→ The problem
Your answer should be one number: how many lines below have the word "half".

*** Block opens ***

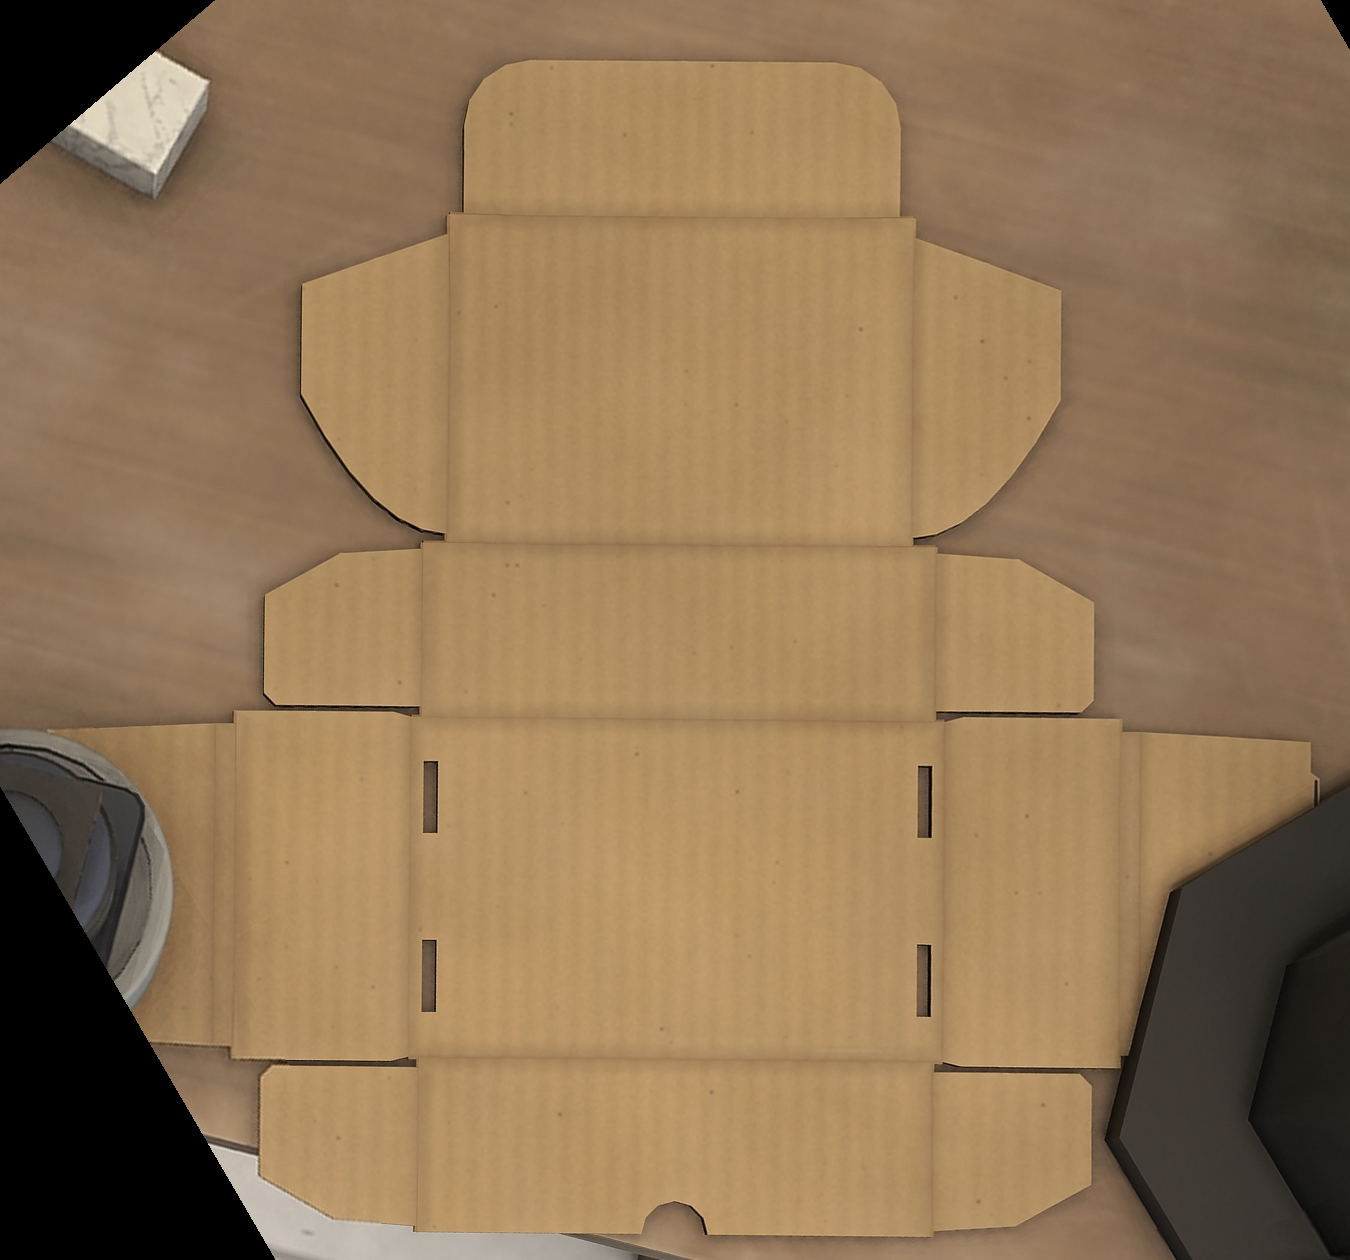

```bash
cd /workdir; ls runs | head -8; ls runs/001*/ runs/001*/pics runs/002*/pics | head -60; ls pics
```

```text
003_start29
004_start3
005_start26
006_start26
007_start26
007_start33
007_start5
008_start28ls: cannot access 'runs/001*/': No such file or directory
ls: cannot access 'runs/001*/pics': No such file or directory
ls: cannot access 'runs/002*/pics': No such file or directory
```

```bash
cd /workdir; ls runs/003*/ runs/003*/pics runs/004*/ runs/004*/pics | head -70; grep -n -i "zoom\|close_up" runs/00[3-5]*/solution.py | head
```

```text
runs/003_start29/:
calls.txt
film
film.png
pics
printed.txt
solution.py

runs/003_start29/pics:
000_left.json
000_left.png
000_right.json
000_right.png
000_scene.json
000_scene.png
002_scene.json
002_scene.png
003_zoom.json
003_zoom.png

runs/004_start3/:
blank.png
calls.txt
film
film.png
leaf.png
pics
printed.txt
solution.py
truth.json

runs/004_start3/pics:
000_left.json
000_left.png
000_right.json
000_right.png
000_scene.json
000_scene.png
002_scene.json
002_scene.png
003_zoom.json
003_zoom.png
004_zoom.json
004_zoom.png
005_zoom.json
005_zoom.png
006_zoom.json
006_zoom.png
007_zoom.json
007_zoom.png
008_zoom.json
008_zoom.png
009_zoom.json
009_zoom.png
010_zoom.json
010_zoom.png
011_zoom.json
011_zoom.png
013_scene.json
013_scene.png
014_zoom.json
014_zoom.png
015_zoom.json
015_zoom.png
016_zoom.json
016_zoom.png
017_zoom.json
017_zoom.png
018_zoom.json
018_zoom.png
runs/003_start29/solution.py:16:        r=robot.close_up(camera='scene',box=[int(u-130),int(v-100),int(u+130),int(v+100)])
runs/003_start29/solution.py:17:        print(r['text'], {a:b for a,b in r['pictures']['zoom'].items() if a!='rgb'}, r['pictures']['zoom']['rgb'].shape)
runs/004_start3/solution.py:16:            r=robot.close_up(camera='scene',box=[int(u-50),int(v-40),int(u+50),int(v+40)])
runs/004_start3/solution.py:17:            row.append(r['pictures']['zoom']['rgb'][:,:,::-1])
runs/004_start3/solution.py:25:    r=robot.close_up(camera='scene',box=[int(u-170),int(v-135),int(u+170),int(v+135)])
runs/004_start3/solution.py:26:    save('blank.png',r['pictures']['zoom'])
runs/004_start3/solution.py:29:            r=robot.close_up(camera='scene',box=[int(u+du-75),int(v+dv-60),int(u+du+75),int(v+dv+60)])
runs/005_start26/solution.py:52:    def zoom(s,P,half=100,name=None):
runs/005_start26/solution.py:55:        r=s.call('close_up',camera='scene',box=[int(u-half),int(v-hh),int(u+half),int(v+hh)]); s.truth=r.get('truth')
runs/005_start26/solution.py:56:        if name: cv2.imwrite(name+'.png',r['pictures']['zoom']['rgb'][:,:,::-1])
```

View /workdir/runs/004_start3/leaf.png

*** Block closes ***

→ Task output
2